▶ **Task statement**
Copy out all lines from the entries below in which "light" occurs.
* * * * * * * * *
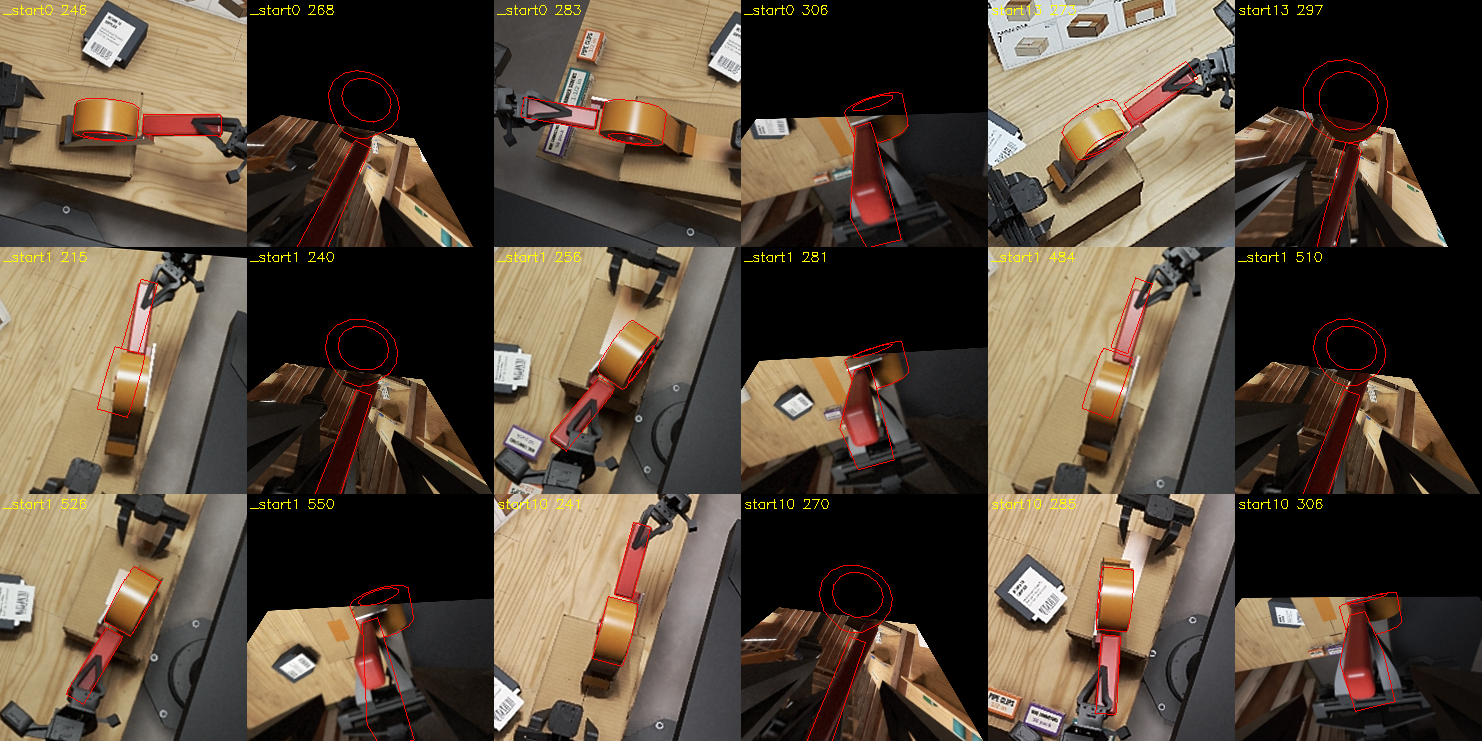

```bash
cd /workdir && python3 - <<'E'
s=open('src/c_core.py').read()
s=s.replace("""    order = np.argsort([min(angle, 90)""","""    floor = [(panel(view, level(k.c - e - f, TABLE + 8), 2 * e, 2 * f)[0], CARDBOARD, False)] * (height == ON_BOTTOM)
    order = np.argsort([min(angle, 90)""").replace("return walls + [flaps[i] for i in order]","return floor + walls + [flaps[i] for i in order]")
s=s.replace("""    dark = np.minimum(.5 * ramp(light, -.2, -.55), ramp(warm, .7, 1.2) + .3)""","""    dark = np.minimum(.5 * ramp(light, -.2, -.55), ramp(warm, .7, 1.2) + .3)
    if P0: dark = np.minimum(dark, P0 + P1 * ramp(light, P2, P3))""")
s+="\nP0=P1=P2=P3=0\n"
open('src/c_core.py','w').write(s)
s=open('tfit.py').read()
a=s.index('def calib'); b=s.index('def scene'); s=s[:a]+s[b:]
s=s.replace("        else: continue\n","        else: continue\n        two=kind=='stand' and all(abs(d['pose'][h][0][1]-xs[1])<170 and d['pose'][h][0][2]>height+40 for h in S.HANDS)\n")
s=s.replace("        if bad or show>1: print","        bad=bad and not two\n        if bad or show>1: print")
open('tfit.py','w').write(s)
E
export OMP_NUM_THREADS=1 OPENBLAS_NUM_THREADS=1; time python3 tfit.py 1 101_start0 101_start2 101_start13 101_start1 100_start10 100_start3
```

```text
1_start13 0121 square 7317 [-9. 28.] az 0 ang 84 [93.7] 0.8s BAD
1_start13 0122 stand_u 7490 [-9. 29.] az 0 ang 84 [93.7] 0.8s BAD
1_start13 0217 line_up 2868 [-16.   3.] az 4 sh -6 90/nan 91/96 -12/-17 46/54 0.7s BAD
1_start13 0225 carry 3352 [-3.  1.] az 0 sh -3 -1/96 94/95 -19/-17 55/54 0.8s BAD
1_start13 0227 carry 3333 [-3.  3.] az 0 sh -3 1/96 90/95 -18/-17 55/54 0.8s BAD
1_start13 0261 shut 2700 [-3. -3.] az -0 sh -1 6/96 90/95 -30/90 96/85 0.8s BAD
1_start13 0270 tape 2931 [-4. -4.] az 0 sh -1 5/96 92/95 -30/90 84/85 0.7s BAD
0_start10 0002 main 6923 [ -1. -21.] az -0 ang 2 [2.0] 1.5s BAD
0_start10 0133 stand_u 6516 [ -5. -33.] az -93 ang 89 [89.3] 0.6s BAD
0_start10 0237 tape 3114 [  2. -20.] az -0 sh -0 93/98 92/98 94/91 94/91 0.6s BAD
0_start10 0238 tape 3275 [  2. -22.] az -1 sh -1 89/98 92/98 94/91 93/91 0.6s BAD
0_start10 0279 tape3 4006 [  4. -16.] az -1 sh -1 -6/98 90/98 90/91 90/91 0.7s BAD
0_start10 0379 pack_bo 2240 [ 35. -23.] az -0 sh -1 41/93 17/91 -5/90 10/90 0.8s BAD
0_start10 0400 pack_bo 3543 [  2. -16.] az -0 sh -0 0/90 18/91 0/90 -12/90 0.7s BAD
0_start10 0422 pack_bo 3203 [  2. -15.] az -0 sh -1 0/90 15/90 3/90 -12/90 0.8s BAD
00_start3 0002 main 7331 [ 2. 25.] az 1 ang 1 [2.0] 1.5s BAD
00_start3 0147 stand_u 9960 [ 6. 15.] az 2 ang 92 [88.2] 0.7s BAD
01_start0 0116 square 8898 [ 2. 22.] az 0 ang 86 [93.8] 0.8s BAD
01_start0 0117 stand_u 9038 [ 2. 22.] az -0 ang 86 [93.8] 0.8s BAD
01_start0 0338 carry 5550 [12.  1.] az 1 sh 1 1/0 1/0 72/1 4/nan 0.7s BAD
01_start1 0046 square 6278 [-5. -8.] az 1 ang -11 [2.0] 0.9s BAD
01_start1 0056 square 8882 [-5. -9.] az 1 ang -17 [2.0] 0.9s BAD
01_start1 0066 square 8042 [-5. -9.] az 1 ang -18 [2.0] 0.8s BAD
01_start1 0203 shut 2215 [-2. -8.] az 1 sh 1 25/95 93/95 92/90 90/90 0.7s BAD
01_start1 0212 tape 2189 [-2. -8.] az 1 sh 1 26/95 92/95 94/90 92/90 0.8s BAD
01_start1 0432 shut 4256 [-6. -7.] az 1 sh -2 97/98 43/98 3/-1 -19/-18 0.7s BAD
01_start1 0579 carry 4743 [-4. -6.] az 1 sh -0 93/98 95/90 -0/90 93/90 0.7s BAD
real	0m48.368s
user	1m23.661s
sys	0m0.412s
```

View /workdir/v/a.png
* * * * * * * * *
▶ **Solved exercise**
s=s.replace("""    dark = np.minimum(.5 * ramp(light, -.2, -.55), ramp(warm, .7, 1.2) + .3)""","""    dark = np.minimum(.5 * ramp(light, -.2, -.55), ramp(warm, .7, 1.2) + .3)
    if P0: dark = np.minimum(dark, P0 + P1 * ramp(light, P2, P3))""")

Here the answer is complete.